In 1985, Turner starred alongside Mel Gibson in Mad Max Beyond Thunderdome (which included another hit, “We Don’t Need Another Hero (Thunderdome)”), joined the all-star We Are the World” session, and played Live Aid alongside Mick Jagger. In 1986, her first memoir, I, Tina, cowritten with Kurt Loder, was published and became a best-seller.  That biography was turned into a 1993 movie, What’s Love Got to Do with It, starring Angela Bassett in the title role.  I Don’t Wanna Fight, featured on its soundtrack, became Turner’s last top 10 hit. She went on to win additional Grammys, including for her participation in Herbie Hancock’s 2007 Joni Mitchell tribute album, River: The Joni Letters, on which Turner sang Mitchell’s Edith and the Kingpin. 

In 1999, Turner released her final album, Twenty Four Seven.Rolling Stone writes that "The album didn’t achieve the commercial success of the records that preceded it, but the accolades and recognition continued. In 2005, Turner, along with Tony Bennett, Robert Redford and others, was awarded a Kennedy Center Honor by then-president George W. Bush. Between 2008 and 2009, she embarked on a 50th anniversary tour."
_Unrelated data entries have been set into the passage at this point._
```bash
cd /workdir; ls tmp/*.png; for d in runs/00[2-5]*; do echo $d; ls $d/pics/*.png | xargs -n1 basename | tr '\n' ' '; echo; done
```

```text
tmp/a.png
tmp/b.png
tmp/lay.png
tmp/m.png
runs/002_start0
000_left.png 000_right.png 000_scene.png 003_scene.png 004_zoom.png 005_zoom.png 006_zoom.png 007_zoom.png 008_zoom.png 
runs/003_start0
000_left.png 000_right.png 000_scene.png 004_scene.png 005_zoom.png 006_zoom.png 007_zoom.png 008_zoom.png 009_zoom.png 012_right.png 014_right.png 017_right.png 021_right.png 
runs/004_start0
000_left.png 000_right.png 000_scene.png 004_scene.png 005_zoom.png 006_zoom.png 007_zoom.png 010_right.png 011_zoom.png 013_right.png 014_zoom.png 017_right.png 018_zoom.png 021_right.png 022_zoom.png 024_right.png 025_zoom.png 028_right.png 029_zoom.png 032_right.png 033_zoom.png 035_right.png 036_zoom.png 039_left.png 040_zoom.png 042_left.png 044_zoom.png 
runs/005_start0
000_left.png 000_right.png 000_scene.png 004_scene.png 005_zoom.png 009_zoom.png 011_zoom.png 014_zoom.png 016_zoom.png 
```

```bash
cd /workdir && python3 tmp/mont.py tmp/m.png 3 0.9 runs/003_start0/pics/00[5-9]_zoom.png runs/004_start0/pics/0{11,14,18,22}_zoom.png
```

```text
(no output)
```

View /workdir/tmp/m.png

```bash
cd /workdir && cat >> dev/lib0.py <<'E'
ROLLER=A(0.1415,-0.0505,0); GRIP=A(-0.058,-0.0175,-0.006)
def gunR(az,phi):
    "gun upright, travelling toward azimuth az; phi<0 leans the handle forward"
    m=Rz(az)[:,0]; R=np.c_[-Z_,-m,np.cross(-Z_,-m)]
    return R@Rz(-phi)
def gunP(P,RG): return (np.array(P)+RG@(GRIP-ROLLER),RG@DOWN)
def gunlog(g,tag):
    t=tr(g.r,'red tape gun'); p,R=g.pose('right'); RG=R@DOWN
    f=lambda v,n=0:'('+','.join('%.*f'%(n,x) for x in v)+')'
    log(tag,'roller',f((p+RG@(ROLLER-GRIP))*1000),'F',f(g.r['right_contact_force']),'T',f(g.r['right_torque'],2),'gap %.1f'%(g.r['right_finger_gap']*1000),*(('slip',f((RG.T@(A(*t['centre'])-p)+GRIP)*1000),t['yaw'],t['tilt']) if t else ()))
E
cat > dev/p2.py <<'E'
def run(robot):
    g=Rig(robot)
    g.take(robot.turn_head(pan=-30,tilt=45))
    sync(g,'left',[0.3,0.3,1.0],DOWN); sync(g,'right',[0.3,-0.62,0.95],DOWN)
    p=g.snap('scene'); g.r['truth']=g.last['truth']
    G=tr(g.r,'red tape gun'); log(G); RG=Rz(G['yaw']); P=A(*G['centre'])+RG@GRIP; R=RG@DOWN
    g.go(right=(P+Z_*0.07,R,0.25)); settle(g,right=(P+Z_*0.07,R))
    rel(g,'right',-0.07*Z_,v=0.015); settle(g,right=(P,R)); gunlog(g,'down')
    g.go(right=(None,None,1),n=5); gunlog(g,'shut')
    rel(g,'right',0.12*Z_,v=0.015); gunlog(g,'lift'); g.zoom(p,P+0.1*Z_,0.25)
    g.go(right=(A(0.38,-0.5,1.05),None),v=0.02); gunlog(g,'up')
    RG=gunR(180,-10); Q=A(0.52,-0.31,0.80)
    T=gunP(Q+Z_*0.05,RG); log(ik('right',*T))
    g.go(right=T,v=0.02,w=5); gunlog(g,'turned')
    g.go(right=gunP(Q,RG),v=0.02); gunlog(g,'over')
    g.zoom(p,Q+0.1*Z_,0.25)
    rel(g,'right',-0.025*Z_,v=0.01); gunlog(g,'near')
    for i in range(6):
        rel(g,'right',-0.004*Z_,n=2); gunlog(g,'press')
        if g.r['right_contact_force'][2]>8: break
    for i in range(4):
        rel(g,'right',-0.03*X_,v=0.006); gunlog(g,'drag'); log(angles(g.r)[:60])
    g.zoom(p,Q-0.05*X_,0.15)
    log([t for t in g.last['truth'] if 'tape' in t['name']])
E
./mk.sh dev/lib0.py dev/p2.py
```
Tina, a musical based on her life, premiered in London in 2018 and on Broadway the following year. Adrienne Warren, in the title role, won a Tony in 2020 for Best Performance by a Leading Actress in a Musical.

Turner suffered a stroke three weeks after her wedding to German music executive Erwin Bach in 2013, then developed intestinal cancer. In light of possible kidney failure, Bach donated a kidney to his wife in 2017.